A customizable pattern‐based software process simulation model: design, calibration and application
Why this work is in the frame
A frame that forgets how it found something cannot be audited. These are the routes that admitted this work.
Bibliographic record
Abstract
Abstract Software process analysis and improvement relies heavily on empirical research. Empirical research requires measurement, experimentation, and modeling. However, whatever evidence is gained via empirical research is strongly context dependent. Thus, it is hard to combine results and capitalize upon them for the purpose of improvement in evolving development environments. The process simulation model GENSIM 2.0 addresses these challenges. GENSIM 2.0 is a generic process simulation tool representing V‐model type software development processes. Compared to existing process simulation models in the literature, the novelty of GENSIM 2.0 is twofold. Firstly, its model structure is customizable to organization‐specific processes. This is achieved by using a limited set of generic structures (macro‐patterns). Secondly, its model parameters can be easily calibrated to available empirical data and expert knowledge.
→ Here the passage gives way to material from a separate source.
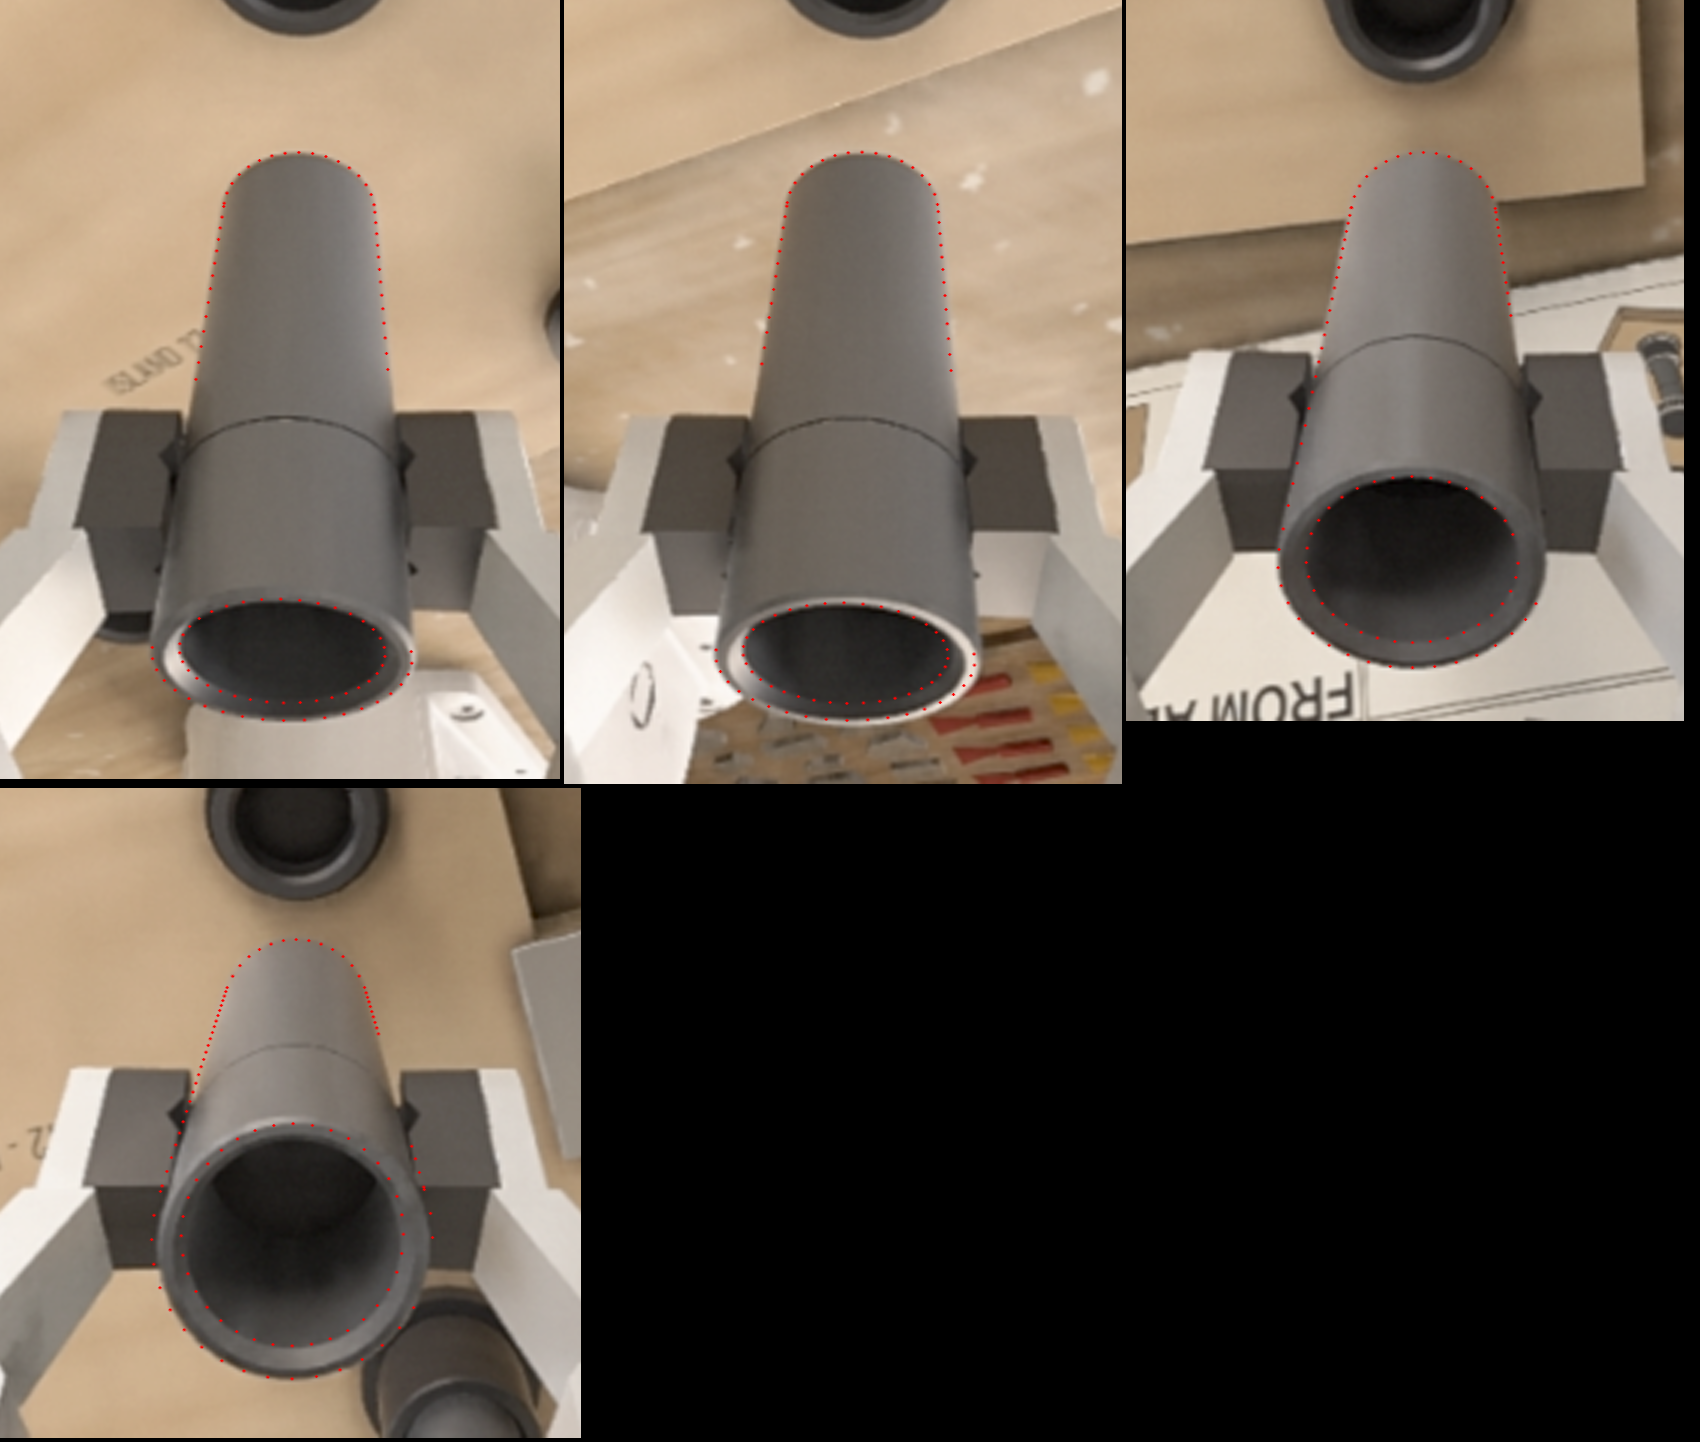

This is achieved by making the internal model structures explicit and by providing guidance on how to calibrate model parameters. This article outlines the structure of GENSIM 2.0, gives examples on how to calibrate the model to available empirical data, and demonstrates its usefulness through two application scenarios The first scenario illustrates how GENSIM 2.0 helps in finding effective combinations of verification and validation techniques under given time and effort constraints. The second scenario shows how the simulator supports in finding the best combination of alternative verification techniques. Copyright © 2009 John Wiley & Sons, Ltd.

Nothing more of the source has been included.